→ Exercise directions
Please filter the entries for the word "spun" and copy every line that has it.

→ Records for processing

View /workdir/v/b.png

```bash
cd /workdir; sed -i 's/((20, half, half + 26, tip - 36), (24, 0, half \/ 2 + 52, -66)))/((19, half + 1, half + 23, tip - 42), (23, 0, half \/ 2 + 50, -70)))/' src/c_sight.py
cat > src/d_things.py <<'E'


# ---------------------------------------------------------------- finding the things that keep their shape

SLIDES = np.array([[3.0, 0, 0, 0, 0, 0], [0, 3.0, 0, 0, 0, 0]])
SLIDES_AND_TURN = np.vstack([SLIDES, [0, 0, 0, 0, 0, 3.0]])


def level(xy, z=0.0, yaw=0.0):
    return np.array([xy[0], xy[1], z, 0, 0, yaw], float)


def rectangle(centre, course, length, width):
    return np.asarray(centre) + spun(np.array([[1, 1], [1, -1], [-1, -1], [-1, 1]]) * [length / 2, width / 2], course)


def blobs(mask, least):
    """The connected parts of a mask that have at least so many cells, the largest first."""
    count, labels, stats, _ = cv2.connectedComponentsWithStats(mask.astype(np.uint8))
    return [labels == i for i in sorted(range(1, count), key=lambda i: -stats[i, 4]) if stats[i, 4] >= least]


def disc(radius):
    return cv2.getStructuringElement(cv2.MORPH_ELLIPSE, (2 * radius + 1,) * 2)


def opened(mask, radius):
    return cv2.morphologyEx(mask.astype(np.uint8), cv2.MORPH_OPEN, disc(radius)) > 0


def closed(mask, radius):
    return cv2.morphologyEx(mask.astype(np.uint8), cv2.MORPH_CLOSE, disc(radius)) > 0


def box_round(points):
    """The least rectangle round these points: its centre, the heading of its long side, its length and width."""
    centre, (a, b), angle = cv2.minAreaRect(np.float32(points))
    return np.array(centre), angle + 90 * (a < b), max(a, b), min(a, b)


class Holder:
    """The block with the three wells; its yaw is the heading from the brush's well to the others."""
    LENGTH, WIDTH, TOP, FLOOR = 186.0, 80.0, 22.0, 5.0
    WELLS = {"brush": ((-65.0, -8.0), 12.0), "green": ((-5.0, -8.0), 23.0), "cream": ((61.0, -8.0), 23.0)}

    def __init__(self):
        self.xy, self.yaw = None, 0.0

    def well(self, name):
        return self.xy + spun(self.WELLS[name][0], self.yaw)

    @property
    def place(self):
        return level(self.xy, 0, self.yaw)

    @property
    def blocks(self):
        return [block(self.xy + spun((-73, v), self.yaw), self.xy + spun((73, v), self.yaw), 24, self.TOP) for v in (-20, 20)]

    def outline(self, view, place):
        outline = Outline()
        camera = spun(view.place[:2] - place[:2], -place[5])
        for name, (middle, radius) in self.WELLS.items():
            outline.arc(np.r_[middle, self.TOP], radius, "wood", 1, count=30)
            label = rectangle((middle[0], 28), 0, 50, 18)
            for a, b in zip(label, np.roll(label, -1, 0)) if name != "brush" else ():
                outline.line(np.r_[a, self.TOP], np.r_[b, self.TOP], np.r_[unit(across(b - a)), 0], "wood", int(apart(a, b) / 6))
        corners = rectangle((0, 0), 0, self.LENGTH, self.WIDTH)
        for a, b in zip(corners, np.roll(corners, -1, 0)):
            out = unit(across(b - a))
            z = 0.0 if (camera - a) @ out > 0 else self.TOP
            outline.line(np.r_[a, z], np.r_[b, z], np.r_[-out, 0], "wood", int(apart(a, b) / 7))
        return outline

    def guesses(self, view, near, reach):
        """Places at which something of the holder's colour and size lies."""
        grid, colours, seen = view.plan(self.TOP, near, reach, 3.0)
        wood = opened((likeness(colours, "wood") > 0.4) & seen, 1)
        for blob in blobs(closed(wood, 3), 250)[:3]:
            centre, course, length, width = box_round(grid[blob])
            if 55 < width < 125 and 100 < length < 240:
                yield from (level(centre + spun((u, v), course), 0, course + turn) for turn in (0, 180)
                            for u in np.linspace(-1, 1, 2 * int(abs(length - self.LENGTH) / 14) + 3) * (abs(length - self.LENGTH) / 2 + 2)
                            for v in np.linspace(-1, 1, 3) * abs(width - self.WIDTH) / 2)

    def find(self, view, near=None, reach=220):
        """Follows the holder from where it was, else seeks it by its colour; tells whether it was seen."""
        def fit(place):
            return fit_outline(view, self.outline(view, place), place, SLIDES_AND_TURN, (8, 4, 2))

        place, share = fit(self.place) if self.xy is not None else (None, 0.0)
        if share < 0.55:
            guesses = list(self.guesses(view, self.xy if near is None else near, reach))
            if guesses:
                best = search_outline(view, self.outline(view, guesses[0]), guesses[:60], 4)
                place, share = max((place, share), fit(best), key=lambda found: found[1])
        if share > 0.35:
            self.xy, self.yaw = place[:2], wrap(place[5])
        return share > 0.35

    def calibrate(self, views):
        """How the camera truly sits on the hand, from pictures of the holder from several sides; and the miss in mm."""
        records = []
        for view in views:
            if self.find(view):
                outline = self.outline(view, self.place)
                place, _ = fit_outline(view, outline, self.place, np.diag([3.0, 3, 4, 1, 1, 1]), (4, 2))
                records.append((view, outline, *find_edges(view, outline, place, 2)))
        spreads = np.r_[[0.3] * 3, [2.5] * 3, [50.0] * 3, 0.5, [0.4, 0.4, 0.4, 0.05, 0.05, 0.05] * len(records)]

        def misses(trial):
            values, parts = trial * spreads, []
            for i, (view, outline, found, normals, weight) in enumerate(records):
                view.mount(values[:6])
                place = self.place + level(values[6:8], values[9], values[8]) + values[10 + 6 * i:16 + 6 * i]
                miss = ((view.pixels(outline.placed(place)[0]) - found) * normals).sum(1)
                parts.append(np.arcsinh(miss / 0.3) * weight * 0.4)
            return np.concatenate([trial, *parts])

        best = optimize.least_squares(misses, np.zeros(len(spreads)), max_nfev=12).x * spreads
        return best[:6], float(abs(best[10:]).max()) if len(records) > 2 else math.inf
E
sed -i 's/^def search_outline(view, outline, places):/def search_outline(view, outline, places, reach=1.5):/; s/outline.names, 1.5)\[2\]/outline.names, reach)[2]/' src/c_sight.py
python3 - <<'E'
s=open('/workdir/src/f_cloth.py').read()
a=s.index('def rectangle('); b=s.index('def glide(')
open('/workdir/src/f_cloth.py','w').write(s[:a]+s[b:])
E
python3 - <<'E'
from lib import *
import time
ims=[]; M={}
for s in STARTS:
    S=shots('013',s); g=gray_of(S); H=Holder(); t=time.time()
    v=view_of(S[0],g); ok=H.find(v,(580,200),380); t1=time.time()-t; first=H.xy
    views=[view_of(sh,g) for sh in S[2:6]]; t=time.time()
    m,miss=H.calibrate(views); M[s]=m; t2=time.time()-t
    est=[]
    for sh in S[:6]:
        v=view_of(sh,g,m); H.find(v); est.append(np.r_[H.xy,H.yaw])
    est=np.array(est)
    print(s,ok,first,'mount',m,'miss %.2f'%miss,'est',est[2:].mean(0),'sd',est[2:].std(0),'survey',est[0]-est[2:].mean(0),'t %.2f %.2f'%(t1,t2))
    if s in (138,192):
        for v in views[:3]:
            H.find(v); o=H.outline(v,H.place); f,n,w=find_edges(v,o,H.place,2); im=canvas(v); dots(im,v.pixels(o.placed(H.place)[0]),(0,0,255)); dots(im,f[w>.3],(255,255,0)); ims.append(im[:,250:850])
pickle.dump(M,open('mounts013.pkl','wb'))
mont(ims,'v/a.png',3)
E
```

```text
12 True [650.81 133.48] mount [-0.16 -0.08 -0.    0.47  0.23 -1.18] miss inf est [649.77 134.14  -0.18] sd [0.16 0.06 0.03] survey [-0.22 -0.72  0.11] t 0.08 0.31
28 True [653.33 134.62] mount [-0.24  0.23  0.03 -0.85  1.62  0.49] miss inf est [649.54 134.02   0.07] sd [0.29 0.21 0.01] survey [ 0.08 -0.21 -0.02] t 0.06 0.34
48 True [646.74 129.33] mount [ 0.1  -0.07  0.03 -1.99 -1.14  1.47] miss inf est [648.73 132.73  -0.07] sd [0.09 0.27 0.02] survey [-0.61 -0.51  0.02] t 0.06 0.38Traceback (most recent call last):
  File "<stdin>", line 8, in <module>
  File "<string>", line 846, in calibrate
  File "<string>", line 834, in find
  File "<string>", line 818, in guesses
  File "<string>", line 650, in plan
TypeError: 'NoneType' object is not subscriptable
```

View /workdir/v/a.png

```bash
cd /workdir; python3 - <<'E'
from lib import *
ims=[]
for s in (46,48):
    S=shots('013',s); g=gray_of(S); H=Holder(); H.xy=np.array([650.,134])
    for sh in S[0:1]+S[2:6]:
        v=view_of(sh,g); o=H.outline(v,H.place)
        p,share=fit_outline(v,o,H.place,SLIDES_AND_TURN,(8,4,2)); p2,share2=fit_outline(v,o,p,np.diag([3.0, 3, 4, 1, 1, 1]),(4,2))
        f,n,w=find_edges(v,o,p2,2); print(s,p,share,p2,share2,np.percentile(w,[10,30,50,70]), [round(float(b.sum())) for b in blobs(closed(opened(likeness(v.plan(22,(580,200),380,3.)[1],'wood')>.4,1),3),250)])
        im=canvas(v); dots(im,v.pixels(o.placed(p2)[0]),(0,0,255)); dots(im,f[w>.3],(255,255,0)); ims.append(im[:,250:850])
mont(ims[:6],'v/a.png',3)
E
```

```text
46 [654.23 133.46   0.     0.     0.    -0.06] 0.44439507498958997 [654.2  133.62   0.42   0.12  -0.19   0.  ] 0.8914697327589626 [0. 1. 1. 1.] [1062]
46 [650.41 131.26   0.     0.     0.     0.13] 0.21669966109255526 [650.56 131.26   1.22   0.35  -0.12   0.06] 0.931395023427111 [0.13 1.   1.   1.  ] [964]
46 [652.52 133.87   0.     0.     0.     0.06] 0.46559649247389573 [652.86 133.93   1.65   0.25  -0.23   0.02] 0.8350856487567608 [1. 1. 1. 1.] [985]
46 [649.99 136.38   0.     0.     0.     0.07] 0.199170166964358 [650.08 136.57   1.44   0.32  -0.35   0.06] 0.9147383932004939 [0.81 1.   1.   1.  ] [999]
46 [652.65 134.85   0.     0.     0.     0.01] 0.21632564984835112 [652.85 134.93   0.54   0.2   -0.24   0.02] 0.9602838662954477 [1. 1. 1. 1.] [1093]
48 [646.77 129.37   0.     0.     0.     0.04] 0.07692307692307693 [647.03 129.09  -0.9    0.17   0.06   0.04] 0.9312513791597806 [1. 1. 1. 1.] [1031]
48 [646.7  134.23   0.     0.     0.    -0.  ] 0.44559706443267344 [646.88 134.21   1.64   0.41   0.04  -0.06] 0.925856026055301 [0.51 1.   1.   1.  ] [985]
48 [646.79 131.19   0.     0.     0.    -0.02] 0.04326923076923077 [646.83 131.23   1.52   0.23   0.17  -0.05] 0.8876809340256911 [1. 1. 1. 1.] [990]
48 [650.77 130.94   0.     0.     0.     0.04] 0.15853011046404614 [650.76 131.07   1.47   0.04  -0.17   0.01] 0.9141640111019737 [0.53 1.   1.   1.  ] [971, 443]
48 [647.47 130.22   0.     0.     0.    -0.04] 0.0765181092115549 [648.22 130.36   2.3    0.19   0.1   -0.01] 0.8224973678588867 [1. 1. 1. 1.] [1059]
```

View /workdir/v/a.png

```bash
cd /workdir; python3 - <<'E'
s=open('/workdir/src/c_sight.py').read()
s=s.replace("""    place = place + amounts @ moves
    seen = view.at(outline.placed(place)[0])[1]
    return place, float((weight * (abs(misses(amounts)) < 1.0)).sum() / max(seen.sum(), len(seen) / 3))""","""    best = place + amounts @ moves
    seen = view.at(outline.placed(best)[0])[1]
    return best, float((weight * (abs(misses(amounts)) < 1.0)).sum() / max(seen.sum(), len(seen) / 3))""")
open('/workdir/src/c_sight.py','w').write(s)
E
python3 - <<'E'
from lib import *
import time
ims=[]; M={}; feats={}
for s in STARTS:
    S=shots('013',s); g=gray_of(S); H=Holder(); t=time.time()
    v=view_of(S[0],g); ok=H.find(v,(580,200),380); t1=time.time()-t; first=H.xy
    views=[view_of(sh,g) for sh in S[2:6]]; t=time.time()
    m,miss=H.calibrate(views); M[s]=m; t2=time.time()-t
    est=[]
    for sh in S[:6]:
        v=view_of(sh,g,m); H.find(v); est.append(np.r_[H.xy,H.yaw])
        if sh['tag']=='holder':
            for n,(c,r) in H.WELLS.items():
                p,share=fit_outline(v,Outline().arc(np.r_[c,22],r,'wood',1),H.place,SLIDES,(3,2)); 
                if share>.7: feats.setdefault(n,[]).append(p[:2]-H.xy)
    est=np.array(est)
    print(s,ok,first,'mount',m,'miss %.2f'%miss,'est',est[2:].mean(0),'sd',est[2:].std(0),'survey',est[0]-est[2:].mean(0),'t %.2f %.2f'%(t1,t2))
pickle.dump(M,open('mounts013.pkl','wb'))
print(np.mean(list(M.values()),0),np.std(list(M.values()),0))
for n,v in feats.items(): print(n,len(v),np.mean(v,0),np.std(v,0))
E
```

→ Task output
    return np.asarray(centre) + spun(np.array([[1, 1], [1, -1], [-1, -1], [-1, 1]]) * [length / 2, width / 2], course)
        return self.xy + spun(self.WELLS[name][0], self.yaw)
        return [block(self.xy + spun((-73, v), self.yaw), self.xy + spun((73, v), self.yaw), 24, self.TOP) for v in (-20, 20)]
        camera = spun(view.place[:2] - place[:2], -place[5])
                yield from (level(centre + spun((u, v), course), 0, course + turn) for turn in (0, 180)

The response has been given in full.